Here are some recommendation, which I've personally found to work quite nicely in my own UI code:

  • buffer the following data: window extents, position and flags (eg visibility). Update them as soon as the backbuffer is updated. In the meantime return buffered values.
  • optionally buffer the backbuffer information in some form or fashion (since, if you're using a single-threaded graphics API, the actual backbuffer can only be created in the draw thread). So defer the command, but be ready to stall if a query is made for the backbuffer itself. In a more practical example, it may be non-trivial if a window is created in thread A, posts the TASK_CREATE_BACKBUFFER command, but then ends up drawing in AND validating itself before the backbuffer is actually ready (resulting in a blank window). This is especially true if you're creating the backbuffer asynchronously on the graphics device and it may not be ready till some arbitrary amount of time has passed - a common case on most current hardware.
  • don't bother buffering small updates, but wrap the setter and draw code in some form of synchronization primitive to keep things from crashing and avoid outputting garbage during redraw.
  • if you need direct control over an internal value with the smallest possible latency, perform direct updates to a shared variable with the provision that the variable is read-only from outside the UI class or is updated exclusively via the UI class.
  • if you do need to write a control that literally takes more than a few tens of milliseconds to update and needs to be super responsive, write a special wrapper that either pumps a message queue and bakes it into small hot-swappable chunks or creates its own thread to do the actual work asynchronously and updates the control in small enough chunks that the updates remain transparent to the user. As outlined above, I've only ever needed to do this with a directory tree scanner and in that case a dedicated low-priority thread worked out quite nicely.

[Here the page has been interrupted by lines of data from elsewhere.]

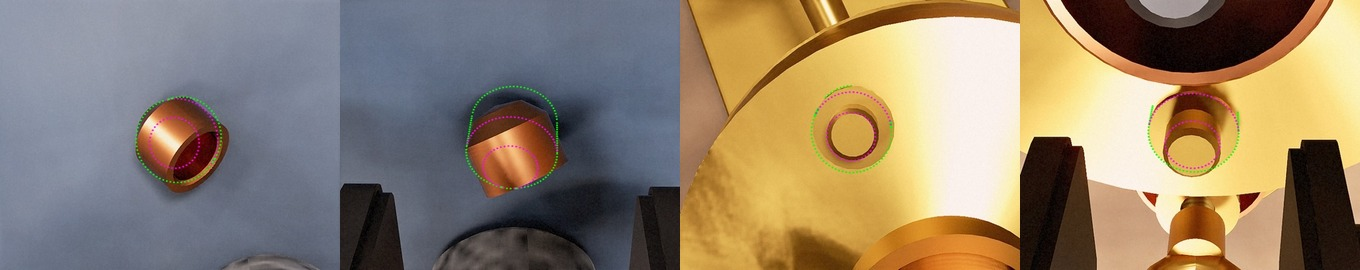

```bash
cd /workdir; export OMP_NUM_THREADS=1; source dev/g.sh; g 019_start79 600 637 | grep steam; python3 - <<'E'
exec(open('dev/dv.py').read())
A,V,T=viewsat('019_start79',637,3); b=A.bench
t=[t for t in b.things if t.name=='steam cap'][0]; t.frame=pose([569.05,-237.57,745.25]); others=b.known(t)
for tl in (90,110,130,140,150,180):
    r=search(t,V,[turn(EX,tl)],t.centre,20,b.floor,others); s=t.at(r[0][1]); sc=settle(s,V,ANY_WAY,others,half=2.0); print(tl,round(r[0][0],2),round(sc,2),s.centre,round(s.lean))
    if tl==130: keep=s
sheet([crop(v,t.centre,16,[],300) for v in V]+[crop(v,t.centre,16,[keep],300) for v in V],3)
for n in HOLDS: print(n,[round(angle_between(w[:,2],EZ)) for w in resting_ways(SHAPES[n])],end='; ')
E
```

So, to recap - if there's one thing I've learnt about internal responsiveness in a UI framework it's this: don't use your UI class as a data exchange proxy. It is much more important to leave a superficial responsive impression to the end user than have your stuff update 2 ms sooner internally. :wink:

In Layman's terms, your interface should look like this:


class AsyncResultListener
{
    virtual void resultArrived( int value ) = 0;
};

class AsyncResult
{
    virtual bool queryIsResultReady() = 0; //If true, guarantees getResult won't stall.
    virtual int getResult() = 0; /// Will stall until value is ready.

    /// Will return immediately, calling listener->resultArrived later when results arrives.
    /// If the value has already been arrived, then calls it immediately
    virtual int scheduleResultCallback( AsyncResultListener *listener ) = 0;
};

class Interface
{
    virtual AsyncResult getResult() = 0;
};

class B : Interface
{
    virtual AsyncResult getResult();
};

As mentioned above this is part of the contract of the interface but which way it should be designed depends on the usage of the data. If it's real-time then you might want to poll the REST data you need, cache it, and add a time-stamp to the data so you know how old it is (so you could interpolate.) If it's not real-time then just make the REST call.

This is the solution I currently have implemented; I have an interface for an object which exists on a server and I have a polling thread which polls the REST service and updates the objects data internally. Apart from having to synchronize the update with all of the accessor methods it seems to work ok.

One thing I should have mentioned was that I have lots of accessor methods for this object - in the example I provided there was only one 'getValue' method so it would have been fairly easy to wrap this up in a std::async call or some other utility but I'm not sure how I would have gone about this when trying to access multiple properties very frequently.